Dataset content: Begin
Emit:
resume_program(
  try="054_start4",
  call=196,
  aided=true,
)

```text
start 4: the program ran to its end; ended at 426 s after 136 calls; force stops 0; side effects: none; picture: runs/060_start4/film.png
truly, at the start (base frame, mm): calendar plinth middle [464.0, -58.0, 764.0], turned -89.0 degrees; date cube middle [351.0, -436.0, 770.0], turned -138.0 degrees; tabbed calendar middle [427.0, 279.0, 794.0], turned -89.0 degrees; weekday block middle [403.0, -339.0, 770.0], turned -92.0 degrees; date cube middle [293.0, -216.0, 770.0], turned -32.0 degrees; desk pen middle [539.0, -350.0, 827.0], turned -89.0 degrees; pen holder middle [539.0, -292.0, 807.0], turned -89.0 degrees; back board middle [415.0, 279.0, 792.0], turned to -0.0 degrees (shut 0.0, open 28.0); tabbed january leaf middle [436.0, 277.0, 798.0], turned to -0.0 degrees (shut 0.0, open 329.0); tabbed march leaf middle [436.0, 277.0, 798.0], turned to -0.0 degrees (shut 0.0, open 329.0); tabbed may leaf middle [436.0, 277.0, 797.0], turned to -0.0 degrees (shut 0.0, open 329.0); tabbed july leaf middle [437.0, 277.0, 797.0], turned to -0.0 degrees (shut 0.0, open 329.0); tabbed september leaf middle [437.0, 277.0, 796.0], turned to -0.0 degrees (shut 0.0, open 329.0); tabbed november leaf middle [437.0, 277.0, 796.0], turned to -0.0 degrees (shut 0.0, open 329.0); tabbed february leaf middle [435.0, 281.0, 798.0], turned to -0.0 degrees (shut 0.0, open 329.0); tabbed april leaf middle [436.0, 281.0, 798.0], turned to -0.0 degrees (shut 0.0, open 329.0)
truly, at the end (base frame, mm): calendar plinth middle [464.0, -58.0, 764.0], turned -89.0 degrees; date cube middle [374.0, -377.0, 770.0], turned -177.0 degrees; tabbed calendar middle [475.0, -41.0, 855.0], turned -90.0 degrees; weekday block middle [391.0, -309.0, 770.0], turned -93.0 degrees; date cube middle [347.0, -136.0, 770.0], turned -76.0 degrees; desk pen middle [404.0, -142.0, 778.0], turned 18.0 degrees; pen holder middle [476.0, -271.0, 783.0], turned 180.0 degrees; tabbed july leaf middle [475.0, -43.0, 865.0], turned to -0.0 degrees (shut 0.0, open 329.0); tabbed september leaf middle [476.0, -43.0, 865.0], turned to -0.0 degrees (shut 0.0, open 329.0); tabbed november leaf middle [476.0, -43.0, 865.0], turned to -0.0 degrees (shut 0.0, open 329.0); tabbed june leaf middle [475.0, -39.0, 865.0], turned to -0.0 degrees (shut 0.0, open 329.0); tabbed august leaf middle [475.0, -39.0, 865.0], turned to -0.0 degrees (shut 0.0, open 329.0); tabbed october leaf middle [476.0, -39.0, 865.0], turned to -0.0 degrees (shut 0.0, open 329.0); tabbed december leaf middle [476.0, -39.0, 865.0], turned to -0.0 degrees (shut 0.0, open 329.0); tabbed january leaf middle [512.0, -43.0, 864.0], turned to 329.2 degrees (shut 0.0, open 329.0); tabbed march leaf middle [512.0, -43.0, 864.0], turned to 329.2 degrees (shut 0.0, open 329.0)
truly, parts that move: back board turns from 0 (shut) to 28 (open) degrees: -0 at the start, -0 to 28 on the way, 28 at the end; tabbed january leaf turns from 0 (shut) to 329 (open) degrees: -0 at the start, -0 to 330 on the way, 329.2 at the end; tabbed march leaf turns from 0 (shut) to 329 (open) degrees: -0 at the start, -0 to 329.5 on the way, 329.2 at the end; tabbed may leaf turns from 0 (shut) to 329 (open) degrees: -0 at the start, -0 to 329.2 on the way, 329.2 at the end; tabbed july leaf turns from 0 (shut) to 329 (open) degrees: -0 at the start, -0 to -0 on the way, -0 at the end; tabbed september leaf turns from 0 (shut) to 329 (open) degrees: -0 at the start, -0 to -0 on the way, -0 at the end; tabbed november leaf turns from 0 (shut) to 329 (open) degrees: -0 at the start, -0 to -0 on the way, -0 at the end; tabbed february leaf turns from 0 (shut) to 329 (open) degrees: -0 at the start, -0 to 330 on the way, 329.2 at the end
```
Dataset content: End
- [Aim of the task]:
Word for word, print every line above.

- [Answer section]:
Emit:
resume_program(
  try="054_start4",
  call=196,
  aided=true,
)

```text
start 4: the program ran to its end; ended at 426 s after 136 calls; force stops 0; side effects: none; picture: runs/060_start4/film.png
truly, at the start (base frame, mm): calendar plinth middle [464.0, -58.0, 764.0], turned -89.0 degrees; date cube middle [351.0, -436.0, 770.0], turned -138.0 degrees; tabbed calendar middle [427.0, 279.0, 794.0], turned -89.0 degrees; weekday block middle [403.0, -339.0, 770.0], turned -92.0 degrees; date cube middle [293.0, -216.0, 770.0], turned -32.0 degrees; desk pen middle [539.0, -350.0, 827.0], turned -89.0 degrees; pen holder middle [539.0, -292.0, 807.0], turned -89.0 degrees; back board middle [415.0, 279.0, 792.0], turned to -0.0 degrees (shut 0.0, open 28.0); tabbed january leaf middle [436.0, 277.0, 798.0], turned to -0.0 degrees (shut 0.0, open 329.0); tabbed march leaf middle [436.0, 277.0, 798.0], turned to -0.0 degrees (shut 0.0, open 329.0); tabbed may leaf middle [436.0, 277.0, 797.0], turned to -0.0 degrees (shut 0.0, open 329.0); tabbed july leaf middle [437.0, 277.0, 797.0], turned to -0.0 degrees (shut 0.0, open 329.0); tabbed september leaf middle [437.0, 277.0, 796.0], turned to -0.0 degrees (shut 0.0, open 329.0); tabbed november leaf middle [437.0, 277.0, 796.0], turned to -0.0 degrees (shut 0.0, open 329.0); tabbed february leaf middle [435.0, 281.0, 798.0], turned to -0.0 degrees (shut 0.0, open 329.0); tabbed april leaf middle [436.0, 281.0, 798.0], turned to -0.0 degrees (shut 0.0, open 329.0)
truly, at the end (base frame, mm): calendar plinth middle [464.0, -58.0, 764.0], turned -89.0 degrees; date cube middle [374.0, -377.0, 770.0], turned -177.0 degrees; tabbed calendar middle [475.0, -41.0, 855.0], turned -90.0 degrees; weekday block middle [391.0, -309.0, 770.0], turned -93.0 degrees; date cube middle [347.0, -136.0, 770.0], turned -76.0 degrees; desk pen middle [404.0, -142.0, 778.0], turned 18.0 degrees; pen holder middle [476.0, -271.0, 783.0], turned 180.0 degrees; tabbed july leaf middle [475.0, -43.0, 865.0], turned to -0.0 degrees (shut 0.0, open 329.0); tabbed september leaf middle [476.0, -43.0, 865.0], turned to -0.0 degrees (shut 0.0, open 329.0); tabbed november leaf middle [476.0, -43.0, 865.0], turned to -0.0 degrees (shut 0.0, open 329.0); tabbed june leaf middle [475.0, -39.0, 865.0], turned to -0.0 degrees (shut 0.0, open 329.0); tabbed august leaf middle [475.0, -39.0, 865.0], turned to -0.0 degrees (shut 0.0, open 329.0); tabbed october leaf middle [476.0, -39.0, 865.0], turned to -0.0 degrees (shut 0.0, open 329.0); tabbed december leaf middle [476.0, -39.0, 865.0], turned to -0.0 degrees (shut 0.0, open 329.0); tabbed january leaf middle [512.0, -43.0, 864.0], turned to 329.2 degrees (shut 0.0, open 329.0); tabbed march leaf middle [512.0, -43.0, 864.0], turned to 329.2 degrees (shut 0.0, open 329.0)
truly, parts that move: back board turns from 0 (shut) to 28 (open) degrees: -0 at the start, -0 to 28 on the way, 28 at the end; tabbed january leaf turns from 0 (shut) to 329 (open) degrees: -0 at the start, -0 to 330 on the way, 329.2 at the end; tabbed march leaf turns from 0 (shut) to 329 (open) degrees: -0 at the start, -0 to 329.5 on the way, 329.2 at the end; tabbed may leaf turns from 0 (shut) to 329 (open) degrees: -0 at the start, -0 to 329.2 on the way, 329.2 at the end; tabbed july leaf turns from 0 (shut) to 329 (open) degrees: -0 at the start, -0 to -0 on the way, -0 at the end; tabbed september leaf turns from 0 (shut) to 329 (open) degrees: -0 at the start, -0 to -0 on the way, -0 at the end; tabbed november leaf turns from 0 (shut) to 329 (open) degrees: -0 at the start, -0 to -0 on the way, -0 at the end; tabbed february leaf turns from 0 (shut) to 329 (open) degrees: -0 at the start, -0 to 330 on the way, 329.2 at the end
```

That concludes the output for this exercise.